To open the 2017 DU Diversity Summit Thursday proceedings, university chancellor Rebecca Chopp today led a panel discussion entitled, “Making Excellence Inclusive: Leading for Inclusion in Challenging Times.” Other speakers included: Tony Frank, President and Chancellor of Colorado State University; Joe Garcia, President of Western Interstate Commission for Higher Education; Betsy Oudenhoven, President of Community College of Aurora; and Jill Tiefenthaler, President of Colorado College. Some comments offered by panel participants follow:

Chancellor Chopp stated that an education leader, who typically deals with a steady stream of discrete issues, also must have a vision in order to lead effectively. She asked participants about their visions.

  • Tony Frank: The faculty and staff of a college or university must mirror the larger society. “There is still a big gap between where we are and where we want to be.”
  • Joe Garcia: Enrolling students alone is not enough; we must also support students so that they succeed. He noted there is a gap between elite institutions and open access institutions; the former can do more on the enrollment side, the latter can do more on the support side.
  • Betsy Oudenhoven: Agreed that support is a key to equitable outcomes. “We can serve a diverse student body, and we can be excellent,” she said.
  • Jill Tiefenthaler: “We all have aspirational statements on diversity and inclusion. The hard work is holding a community accountable to them.”

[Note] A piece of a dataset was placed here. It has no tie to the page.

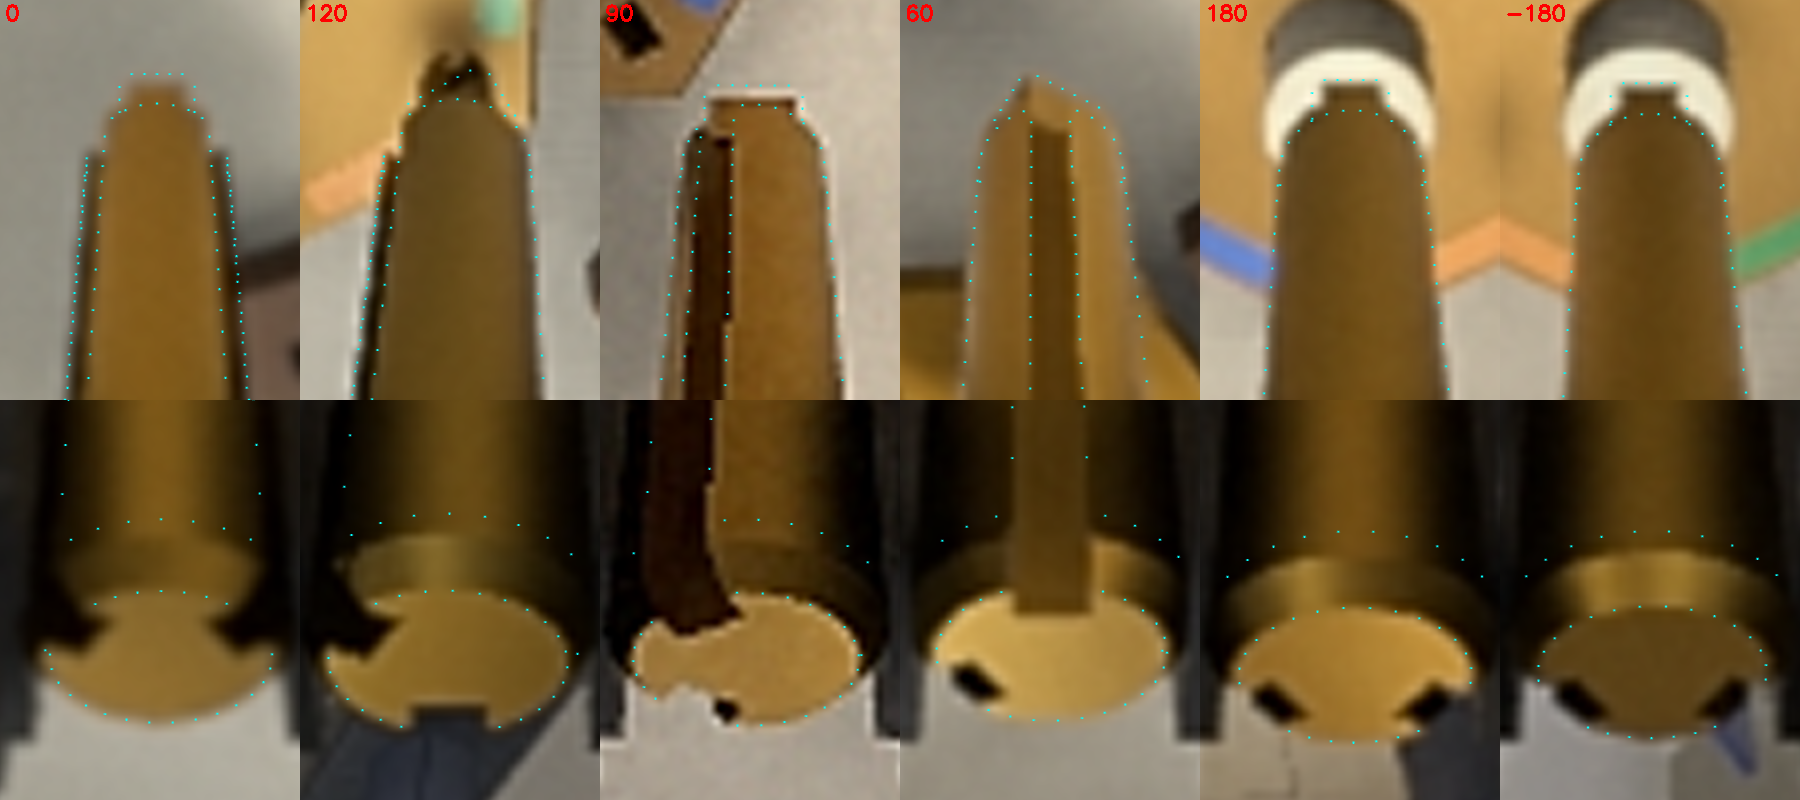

A great challenge to be managed on campuses today is how to nurture a free speech atmosphere while recognizing that some speech is offensive. Both are consistent with the values associated with higher education.

  • Tony Frank: Increased polarization in social discourse is reflected on our campuses; as a result, it has become difficult, when discussing hot issues, to find common ground necessary for a good dialogue. “That space is getting smaller and smaller,” he said. “Part of our job is finding ways to phrase issues in neutral terms.”
  • Rebecca Chopp: Pointed out the special role higher education has in building a better future for our society. “It is in the self-interest of democracy to promote and achieve inclusion.”

Other highlights:

  • Betsy Oudenhoven: “America needs open access institutions” to successfully move students into the workplace and into 4-year institutions.
  • Rebecca Chopp: “Business is outpacing universities on diversity and inclusion. Why? Because they perceive its in their self interest to meet a diverse community’s needs.”


DU Chancellor Chopp clarifies protections of undocumented students and Muslim students

January 12, 2017

In an email dated January 12, 2017 and addressed to the DU community, Chancellor Rebecca Chopp clarified the rights and protections extended to undocumented and Muslim students on the university’s campus. Among the items she stated:

DU does not and will not voluntarily share student information with immigration enforcement officials.

DU will not voluntarily grant access to University property to immigration officials for enforcement, investigative or similar purposes.

DU Campus Safety never has and will not assist ICE, CBP, USCIS or Denver Police Department in efforts to identify and report undocumented community members.

DU will continue with immigration attorneys and other community resources to provide support for undocumented community members.

In addition, Chancellor Chopp wrote, “The University of Denver will do everything in its power to respond to the evolving needs of our students, including those who are undocumented or are Muslim.”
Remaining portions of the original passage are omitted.